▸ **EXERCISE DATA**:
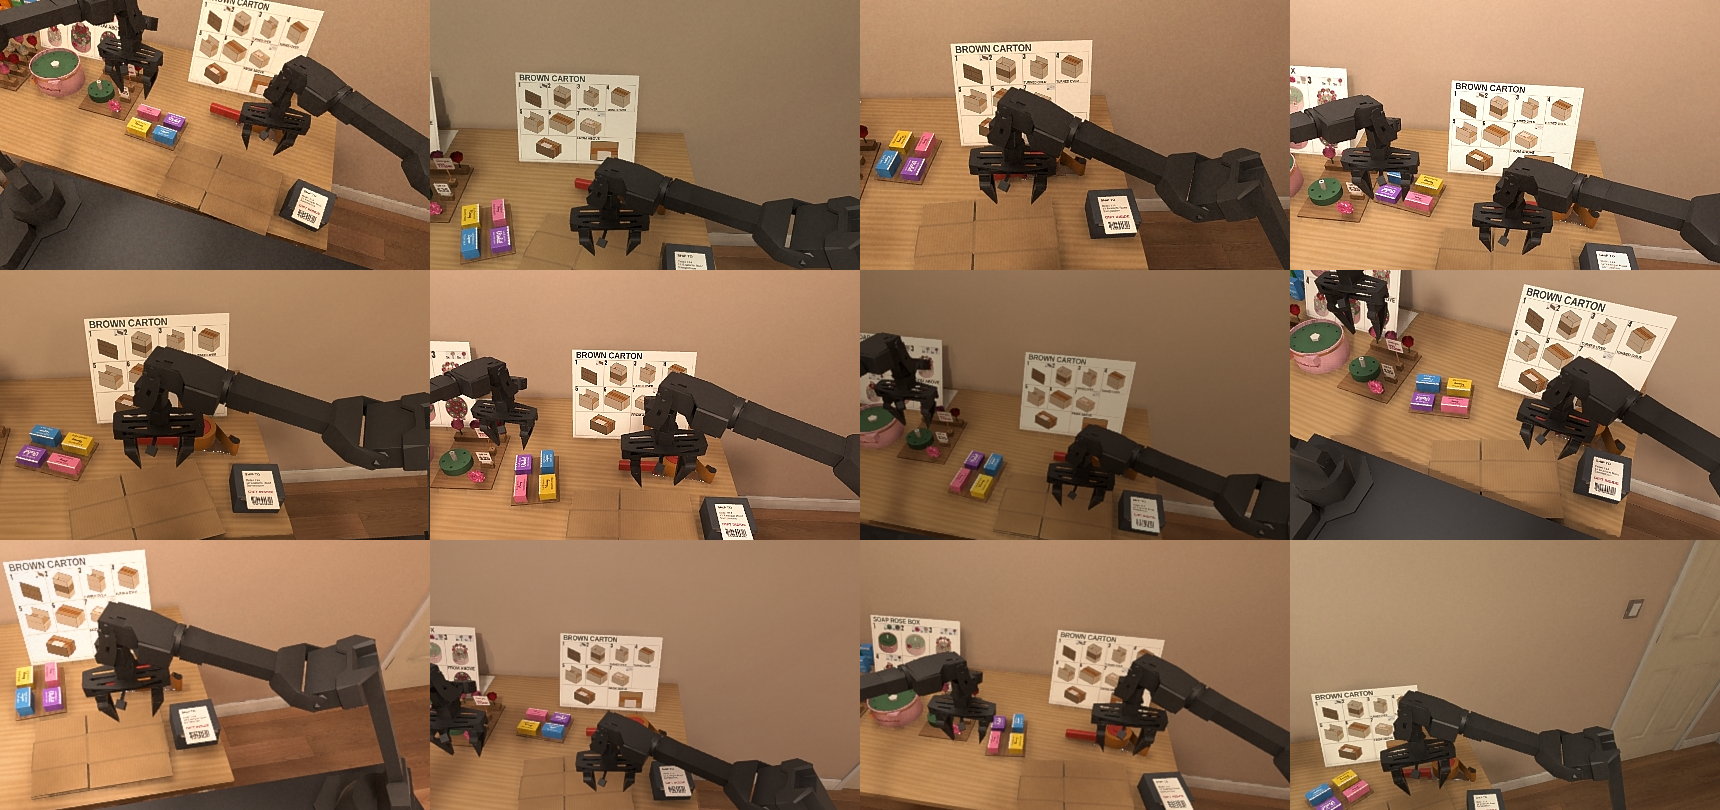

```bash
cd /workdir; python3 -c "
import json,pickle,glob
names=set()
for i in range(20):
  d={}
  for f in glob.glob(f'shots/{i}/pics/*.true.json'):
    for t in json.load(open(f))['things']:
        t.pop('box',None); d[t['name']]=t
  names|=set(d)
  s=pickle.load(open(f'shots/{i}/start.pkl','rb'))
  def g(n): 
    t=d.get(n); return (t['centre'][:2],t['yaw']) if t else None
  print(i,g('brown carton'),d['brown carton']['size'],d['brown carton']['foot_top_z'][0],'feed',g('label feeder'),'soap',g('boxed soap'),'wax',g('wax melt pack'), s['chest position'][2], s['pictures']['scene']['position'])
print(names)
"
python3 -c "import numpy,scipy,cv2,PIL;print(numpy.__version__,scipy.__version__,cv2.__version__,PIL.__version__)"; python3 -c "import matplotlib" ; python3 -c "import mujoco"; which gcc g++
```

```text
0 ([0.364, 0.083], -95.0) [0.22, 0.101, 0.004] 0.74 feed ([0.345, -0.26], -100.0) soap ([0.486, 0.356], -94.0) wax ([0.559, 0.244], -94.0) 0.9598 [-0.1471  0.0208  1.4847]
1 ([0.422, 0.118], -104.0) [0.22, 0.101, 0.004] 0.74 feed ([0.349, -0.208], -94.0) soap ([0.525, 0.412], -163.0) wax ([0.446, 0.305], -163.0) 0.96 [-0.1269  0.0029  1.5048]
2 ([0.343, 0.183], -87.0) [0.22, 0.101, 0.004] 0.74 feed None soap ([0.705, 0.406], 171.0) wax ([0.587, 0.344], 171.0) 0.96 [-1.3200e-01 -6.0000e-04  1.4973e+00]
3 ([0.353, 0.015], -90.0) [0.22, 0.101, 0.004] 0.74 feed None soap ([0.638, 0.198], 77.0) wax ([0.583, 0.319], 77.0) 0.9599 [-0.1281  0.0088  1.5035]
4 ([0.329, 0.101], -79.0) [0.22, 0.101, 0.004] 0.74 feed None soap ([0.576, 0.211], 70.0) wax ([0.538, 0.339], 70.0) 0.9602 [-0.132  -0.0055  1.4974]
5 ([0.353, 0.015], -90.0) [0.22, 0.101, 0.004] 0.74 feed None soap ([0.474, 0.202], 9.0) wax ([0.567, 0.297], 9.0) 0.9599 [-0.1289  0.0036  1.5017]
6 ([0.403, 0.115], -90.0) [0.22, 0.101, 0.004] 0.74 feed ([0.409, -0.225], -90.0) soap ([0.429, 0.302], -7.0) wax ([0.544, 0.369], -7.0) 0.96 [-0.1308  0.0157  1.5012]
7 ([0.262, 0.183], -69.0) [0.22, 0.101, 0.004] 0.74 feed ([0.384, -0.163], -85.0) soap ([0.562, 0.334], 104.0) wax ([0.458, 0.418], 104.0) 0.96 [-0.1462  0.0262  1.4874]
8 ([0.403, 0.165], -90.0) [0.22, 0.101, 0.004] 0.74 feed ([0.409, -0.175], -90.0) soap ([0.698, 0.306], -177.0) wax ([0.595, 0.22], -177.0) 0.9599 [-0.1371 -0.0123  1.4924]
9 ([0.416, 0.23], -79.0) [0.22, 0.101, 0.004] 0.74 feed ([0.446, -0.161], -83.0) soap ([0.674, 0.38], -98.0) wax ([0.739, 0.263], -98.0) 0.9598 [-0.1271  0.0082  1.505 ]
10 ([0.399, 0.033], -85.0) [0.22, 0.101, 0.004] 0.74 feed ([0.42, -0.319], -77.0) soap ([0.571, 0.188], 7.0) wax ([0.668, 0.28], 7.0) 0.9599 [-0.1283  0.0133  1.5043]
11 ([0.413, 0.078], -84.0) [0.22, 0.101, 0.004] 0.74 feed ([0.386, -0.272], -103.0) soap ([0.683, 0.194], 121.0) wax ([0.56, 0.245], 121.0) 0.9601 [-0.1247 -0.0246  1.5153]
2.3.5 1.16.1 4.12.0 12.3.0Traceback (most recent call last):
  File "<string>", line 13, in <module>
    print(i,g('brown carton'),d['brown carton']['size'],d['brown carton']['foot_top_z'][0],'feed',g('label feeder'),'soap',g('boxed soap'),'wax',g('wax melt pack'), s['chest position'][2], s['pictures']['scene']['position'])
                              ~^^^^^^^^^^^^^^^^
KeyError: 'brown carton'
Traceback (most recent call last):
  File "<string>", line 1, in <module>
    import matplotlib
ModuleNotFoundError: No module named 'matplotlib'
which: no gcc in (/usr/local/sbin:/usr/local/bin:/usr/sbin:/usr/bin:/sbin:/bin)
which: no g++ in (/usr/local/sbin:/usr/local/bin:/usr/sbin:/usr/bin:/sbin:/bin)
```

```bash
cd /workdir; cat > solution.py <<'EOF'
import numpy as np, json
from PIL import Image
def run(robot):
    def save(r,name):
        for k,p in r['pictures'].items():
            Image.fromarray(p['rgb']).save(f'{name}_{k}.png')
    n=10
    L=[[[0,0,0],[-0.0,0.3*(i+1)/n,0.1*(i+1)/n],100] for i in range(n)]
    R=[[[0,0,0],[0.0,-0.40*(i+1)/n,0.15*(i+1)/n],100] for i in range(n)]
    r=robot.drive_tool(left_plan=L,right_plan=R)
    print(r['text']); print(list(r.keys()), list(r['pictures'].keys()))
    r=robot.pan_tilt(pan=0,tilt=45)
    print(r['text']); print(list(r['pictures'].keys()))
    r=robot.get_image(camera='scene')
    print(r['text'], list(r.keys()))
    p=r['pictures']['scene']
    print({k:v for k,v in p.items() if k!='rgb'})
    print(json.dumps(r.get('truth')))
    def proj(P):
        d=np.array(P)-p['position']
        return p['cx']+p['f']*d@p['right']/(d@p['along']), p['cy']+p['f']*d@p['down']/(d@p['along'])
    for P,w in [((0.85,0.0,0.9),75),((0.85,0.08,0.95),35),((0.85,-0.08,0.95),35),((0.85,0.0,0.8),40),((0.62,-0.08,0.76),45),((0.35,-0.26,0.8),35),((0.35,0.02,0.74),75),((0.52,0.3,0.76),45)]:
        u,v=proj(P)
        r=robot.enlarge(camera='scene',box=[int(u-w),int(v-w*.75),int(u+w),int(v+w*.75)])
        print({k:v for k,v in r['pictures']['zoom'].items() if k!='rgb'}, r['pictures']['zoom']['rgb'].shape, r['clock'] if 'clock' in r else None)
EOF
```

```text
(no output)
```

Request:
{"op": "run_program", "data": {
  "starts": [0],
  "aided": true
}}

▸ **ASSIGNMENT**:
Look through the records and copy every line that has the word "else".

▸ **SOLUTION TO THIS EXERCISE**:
    t=d.get(n); return (t['centre'][:2],t['yaw']) if t else None
        print({k:v for k,v in r['pictures']['zoom'].items() if k!='rgb'}, r['pictures']['zoom']['rgb'].shape, r['clock'] if 'clock' in r else None)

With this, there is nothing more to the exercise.